The Hero of Ages shall be not a man, but a force. No nation may claim him, no woman shall keep him, and no king may slay him. He shall belong to none, not even himself.
He shall defend their ways, yet shall violate them. He will be their savior, yet they shall call him heretic. His name shall be Discord, yet they shall love him for it.
The Hero will have the power to save the world. But he will also have the power to destroy it.

The understanding of this prophesy comes in three stages as the series progresses:

For the first while, the prophesy is interpreted as written, that all the references to "he" and "him" meant that the Hero would be a man.
Later on, a historian realizes that this was an intentional mistranslation, and that the pronouns in the original language were gender-neutral, and as such could mean that the Hero could be either a man or a woman.
And finally, in the end, the historian realizes that maybe the pronouns weren't gender-neutral to indicate that the Hero could be someone of either gender, but instead to indicate that the Hero would in fact be someone who was effectively neither gender (i.e. a eunich).

The more twists that leave the prophesy text unchanged but fundamentally alter the understanding of it are, in my opinion, the most effective uses of a prophesy in fiction. For example, there could be a prophesy that says the chosen one will have "power in their scales". This could be interpreted literally to mean that they physically have scales and are some sort of lizardman, or is a reptile hunter with a bunch of scales collected from their kills.
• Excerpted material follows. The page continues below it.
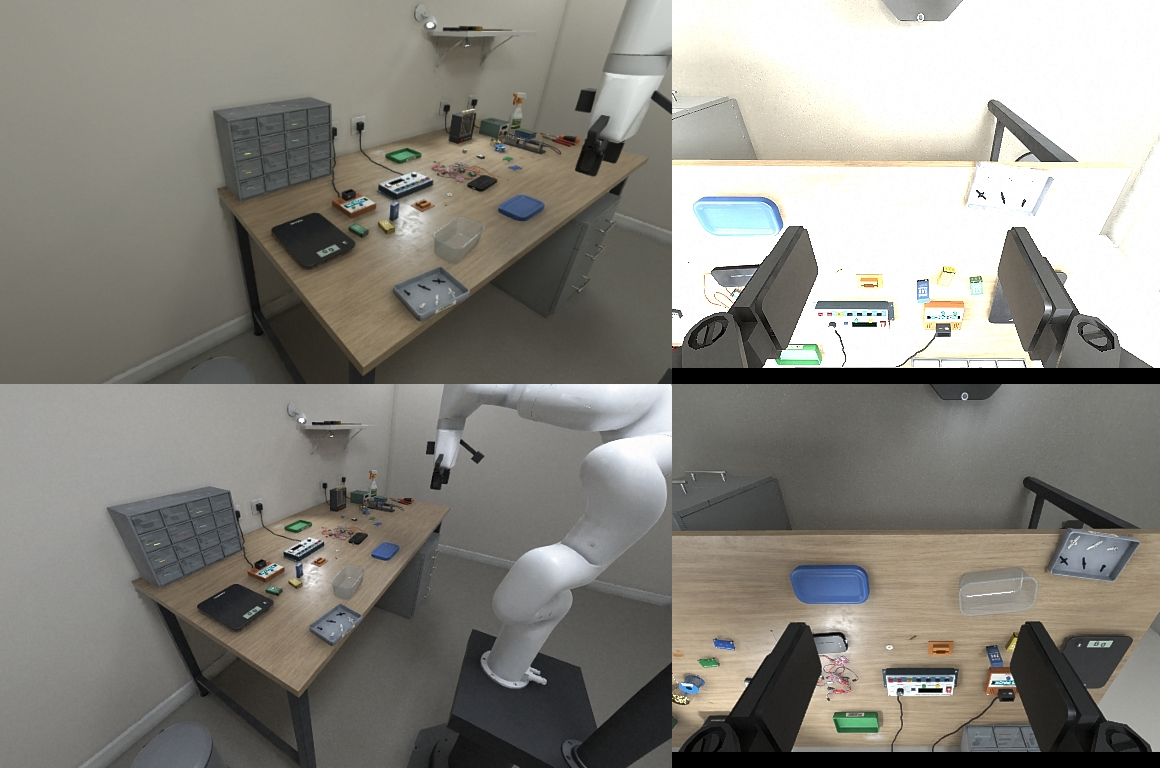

Or perhaps it's a weight scale and the hero is a merchant. Or that it's a reference to the scales of justice and the hero is a judge or member of law enforcement. Or it's a "scale" meaning a range of values, and the hero is a statistician.
Part of the depth and richness of a story comes from the ability to assure that the reader knows the truth before ripping their expectations out from underneath them in an "I can't believe I didn't see that coming" moment, and pushing a prophesy with a "commonly held understanding" that has its true meaning slowly revealed over the course of the plot (sometimes more than once) is a great way to accomplish that.